Gary E. Schwartz, Ph.D., professor at the University of Arizona, reported the results of these six Germination Experiments in a scientific paper presented at a Society for Scientific Exploration conference in June 2008. Distance doesn’t seem to have any bearing on the outcome. In one experiment, participants in Sydney, Australia successfully sent intention to seeds sitting at the University of Arizona’s labs in Tucson.

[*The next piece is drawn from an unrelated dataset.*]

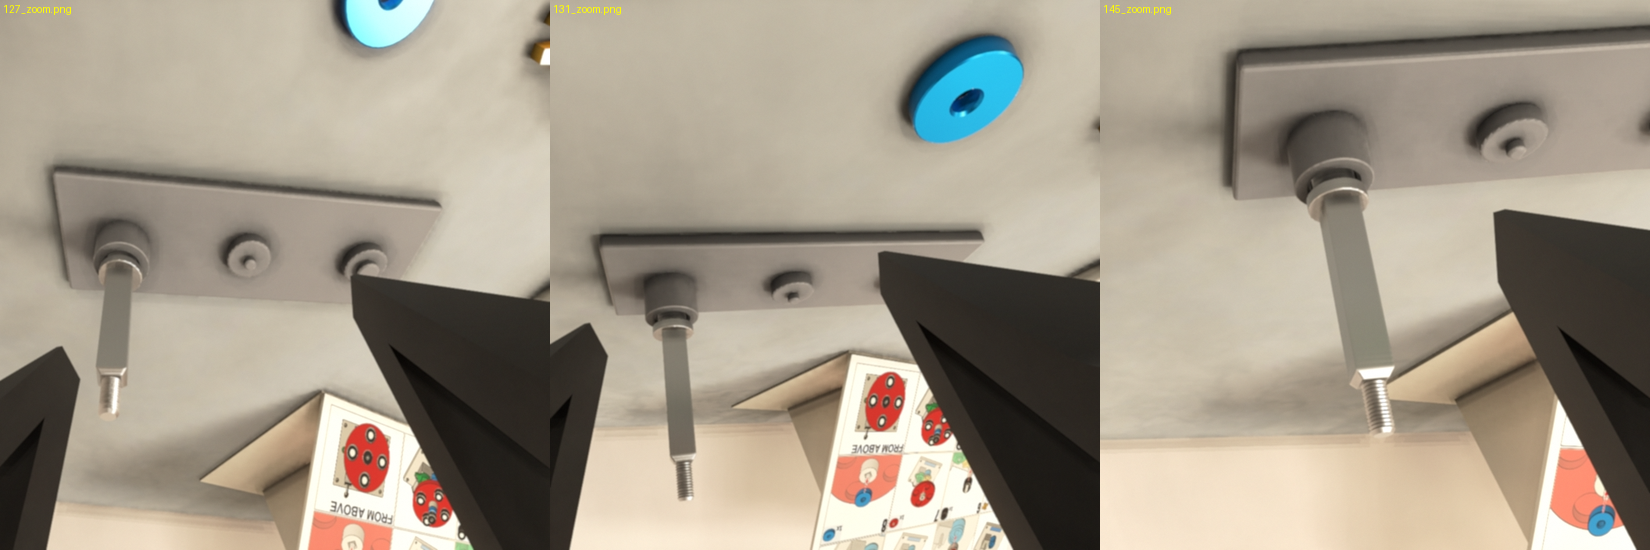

Such web-based laboratories have also embarked on a series of experiments with Russian physicists and scientists at Pennsylvania State University and the University of Arizona to investigate whether intention can improve the quality of water. Thus far, they’ve run five experiments demonstrating that intention can change certain essential qualities of water.

Most recently the University of Arizona ran two rigorous studies showing that thoughts can change the energy footprint of tap water to something similar to that of mineral water. In earlier studies with Russian physicist Konstantin Korotkov, measurements taken with sophisticated equipment showed that even a simple positive frame of mind among the participants sending intention to the water changed its essential properties.

In September 2009, a large-scale experiment was emabarked to study whether mass thought can lower violence in war-torn Sri Lanka. At the time, Sri Lanka’s Tamil Tigers, one of the world’s most well-trained terrorist organizations, with the highest number of suicide bombers, were firmly in control of the conflict, after capturing and cutting off the north of the country.

After the week-long focus of the intention groups, a team of scientists, including Jessica Utts, professor of statistics at University of California at Davis, tracked that the violence increased dramatically and then suddenly plummeted. After analyzing two years’ worth of weekly violence data, the scientific team concluded that the week of intention appeared somehow ‘pivotal’ in the course of the war.

Almost immediately after this large-scale experiment, the Sri Lankan government gained control, and within a few months drove the rebel forces out of the north. A few months after that, the 25-year war was over. It was noted that more experiments will have to be done to demonstrate the power of thought to lower violence.

Nevertheless, to critics of this work, responses have been that studies of the power of thought are simply the stuff of true scientific investigation. ‘Frontier science is the art of inquiring about the impossible. All of our major achievements in history have resulted from asking an outrageous question. What if giant metal objects could overcome gravity? What if there is no end of the earth to sail off?

‘All of the discoveries about the power of thought proceed from a seemingly outlandish question: what if our thoughts could affect the things around us? But the most important part of scientific investigation is just the simple willingness to ask the question.’